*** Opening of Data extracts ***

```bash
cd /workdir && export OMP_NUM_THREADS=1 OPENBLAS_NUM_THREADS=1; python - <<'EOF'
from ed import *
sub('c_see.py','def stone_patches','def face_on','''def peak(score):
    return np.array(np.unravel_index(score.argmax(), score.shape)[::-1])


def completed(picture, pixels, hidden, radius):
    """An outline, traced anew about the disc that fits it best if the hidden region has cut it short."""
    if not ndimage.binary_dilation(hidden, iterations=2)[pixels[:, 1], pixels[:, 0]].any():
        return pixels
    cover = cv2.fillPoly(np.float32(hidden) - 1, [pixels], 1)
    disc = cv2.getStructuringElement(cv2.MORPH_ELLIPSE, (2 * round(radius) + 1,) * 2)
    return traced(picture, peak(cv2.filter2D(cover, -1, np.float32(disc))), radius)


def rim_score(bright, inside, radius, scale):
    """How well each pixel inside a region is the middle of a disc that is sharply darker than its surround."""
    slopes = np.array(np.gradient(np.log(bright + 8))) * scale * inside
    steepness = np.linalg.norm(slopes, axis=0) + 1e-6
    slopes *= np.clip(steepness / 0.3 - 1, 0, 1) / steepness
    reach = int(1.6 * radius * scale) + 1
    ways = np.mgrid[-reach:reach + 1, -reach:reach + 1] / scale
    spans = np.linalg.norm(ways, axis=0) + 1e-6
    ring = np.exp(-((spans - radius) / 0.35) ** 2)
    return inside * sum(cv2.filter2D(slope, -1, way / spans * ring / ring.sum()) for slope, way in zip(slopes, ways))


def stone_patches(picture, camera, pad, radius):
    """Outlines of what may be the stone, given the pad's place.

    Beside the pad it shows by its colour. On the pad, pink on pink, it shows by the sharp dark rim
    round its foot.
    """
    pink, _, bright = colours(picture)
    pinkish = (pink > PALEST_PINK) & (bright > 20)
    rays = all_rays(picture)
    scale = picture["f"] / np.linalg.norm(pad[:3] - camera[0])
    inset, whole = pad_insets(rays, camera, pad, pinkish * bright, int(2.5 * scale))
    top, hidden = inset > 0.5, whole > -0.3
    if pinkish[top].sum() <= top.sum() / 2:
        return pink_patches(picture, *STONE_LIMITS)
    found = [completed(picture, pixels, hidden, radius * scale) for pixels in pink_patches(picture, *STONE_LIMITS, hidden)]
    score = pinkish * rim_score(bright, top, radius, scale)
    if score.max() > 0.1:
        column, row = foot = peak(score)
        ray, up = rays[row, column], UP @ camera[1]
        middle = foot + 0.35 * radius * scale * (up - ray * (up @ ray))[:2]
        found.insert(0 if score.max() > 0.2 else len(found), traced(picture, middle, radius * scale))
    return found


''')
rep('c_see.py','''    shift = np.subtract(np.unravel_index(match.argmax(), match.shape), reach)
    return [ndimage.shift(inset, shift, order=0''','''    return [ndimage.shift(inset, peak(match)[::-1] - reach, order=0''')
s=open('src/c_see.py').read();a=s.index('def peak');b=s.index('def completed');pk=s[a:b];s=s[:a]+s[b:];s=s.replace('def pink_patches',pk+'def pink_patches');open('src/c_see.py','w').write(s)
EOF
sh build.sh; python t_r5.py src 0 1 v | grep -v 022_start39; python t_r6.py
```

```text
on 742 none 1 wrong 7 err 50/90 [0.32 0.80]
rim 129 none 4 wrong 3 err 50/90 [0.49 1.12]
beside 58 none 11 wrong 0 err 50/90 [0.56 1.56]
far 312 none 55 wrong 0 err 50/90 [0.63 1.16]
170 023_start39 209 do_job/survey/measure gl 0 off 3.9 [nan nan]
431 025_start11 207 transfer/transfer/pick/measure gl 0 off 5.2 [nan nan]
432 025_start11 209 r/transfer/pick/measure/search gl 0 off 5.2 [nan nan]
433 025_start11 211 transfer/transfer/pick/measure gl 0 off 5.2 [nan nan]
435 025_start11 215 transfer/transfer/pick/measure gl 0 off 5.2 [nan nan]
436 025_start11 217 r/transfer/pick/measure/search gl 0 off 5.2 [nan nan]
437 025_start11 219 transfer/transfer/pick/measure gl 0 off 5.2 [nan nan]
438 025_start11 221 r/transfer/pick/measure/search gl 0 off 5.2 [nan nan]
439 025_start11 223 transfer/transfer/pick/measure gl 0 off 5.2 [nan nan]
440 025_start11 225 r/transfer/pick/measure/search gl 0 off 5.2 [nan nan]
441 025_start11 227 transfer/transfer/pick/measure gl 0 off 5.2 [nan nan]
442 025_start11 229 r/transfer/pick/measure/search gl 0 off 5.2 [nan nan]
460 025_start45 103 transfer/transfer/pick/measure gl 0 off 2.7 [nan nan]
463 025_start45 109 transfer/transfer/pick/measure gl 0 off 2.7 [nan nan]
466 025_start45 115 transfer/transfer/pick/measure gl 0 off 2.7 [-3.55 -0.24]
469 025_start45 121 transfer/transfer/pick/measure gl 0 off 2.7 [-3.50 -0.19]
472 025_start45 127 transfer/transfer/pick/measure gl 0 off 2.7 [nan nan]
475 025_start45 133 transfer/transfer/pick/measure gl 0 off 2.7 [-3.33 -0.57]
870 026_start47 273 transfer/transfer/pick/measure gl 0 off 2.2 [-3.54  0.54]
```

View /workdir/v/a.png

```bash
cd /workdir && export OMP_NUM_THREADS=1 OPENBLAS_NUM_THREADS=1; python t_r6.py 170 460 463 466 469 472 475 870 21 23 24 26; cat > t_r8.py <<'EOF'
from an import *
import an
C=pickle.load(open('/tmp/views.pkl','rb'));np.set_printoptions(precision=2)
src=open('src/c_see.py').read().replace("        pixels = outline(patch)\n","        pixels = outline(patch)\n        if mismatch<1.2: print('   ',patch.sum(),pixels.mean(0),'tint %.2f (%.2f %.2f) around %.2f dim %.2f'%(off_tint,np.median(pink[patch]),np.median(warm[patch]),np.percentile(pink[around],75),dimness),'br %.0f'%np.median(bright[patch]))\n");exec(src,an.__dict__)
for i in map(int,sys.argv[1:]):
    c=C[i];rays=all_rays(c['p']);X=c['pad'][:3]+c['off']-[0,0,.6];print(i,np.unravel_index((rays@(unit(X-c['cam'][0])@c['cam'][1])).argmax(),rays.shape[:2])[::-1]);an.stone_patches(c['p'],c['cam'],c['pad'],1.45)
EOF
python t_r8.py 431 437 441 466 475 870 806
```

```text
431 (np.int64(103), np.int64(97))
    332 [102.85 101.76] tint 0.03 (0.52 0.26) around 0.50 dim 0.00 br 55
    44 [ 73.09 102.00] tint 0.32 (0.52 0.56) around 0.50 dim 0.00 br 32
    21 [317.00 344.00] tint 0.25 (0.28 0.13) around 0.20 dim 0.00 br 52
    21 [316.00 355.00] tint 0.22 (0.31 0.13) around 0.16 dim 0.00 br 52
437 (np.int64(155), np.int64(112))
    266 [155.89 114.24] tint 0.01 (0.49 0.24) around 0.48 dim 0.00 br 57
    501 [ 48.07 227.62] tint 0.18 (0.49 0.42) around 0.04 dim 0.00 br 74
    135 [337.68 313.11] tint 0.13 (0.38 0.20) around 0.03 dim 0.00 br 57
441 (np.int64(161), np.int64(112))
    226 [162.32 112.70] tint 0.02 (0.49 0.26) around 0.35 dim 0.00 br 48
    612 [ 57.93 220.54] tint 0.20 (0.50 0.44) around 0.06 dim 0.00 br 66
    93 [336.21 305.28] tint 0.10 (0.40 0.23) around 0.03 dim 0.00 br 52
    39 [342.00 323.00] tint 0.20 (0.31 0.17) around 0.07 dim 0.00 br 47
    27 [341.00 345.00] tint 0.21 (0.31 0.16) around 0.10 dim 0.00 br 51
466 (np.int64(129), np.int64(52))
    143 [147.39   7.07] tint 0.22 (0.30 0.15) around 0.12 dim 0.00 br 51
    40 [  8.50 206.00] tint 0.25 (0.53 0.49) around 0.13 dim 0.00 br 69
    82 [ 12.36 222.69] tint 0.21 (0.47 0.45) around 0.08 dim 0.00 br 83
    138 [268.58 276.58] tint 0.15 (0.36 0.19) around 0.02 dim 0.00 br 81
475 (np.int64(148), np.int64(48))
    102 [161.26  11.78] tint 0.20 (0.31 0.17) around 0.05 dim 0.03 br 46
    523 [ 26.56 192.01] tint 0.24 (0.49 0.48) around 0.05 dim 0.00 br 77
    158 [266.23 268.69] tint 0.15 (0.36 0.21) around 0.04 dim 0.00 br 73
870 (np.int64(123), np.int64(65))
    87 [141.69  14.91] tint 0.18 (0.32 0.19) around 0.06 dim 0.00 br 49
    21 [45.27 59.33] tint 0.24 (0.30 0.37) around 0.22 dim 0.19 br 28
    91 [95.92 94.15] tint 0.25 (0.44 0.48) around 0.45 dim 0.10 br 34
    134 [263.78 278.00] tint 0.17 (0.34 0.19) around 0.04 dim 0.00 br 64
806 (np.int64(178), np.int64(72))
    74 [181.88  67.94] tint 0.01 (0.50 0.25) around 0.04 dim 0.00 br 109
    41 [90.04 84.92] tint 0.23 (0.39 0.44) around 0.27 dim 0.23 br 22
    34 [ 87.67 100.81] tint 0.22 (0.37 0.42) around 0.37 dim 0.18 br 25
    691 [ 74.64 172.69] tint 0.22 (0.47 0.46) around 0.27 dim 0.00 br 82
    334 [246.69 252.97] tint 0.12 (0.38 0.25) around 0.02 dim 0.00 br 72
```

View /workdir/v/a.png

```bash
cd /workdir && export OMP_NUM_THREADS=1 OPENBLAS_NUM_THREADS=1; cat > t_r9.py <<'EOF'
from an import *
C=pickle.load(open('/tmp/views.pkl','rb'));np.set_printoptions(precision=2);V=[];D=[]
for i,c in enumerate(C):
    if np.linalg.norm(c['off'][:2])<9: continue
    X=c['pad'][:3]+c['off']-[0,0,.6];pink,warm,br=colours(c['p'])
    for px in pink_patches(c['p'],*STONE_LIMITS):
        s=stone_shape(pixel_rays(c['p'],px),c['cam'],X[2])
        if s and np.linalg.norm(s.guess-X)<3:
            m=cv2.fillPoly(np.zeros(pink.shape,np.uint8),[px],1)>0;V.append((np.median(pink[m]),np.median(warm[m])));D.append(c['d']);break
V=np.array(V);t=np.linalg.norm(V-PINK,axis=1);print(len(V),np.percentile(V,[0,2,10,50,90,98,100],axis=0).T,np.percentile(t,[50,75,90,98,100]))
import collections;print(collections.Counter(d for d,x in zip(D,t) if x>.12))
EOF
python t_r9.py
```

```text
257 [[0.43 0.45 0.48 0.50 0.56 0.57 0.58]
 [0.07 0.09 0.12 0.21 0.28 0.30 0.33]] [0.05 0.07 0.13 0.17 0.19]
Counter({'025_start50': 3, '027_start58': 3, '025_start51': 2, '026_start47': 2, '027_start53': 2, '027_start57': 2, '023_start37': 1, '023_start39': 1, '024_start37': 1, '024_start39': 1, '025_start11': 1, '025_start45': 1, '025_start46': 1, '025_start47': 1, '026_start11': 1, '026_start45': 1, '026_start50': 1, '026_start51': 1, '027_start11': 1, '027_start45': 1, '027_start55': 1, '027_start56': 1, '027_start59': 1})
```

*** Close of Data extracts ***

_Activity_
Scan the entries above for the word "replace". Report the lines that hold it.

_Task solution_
s=open('src/c_see.py').read();a=s.index('def peak');b=s.index('def completed');pk=s[a:b];s=s[:a]+s[b:];s=s.replace('def pink_patches',pk+'def pink_patches');open('src/c_see.py','w').write(s)
src=open('src/c_see.py').read().replace("        pixels = outline(patch)\n","        pixels = outline(patch)\n        if mismatch<1.2: print('   ',patch.sum(),pixels.mean(0),'tint %.2f (%.2f %.2f) around %.2f dim %.2f'%(off_tint,np.median(pink[patch]),np.median(warm[patch]),np.percentile(pink[around],75),dimness),'br %.0f'%np.median(bright[patch]))\n");exec(src,an.__dict__)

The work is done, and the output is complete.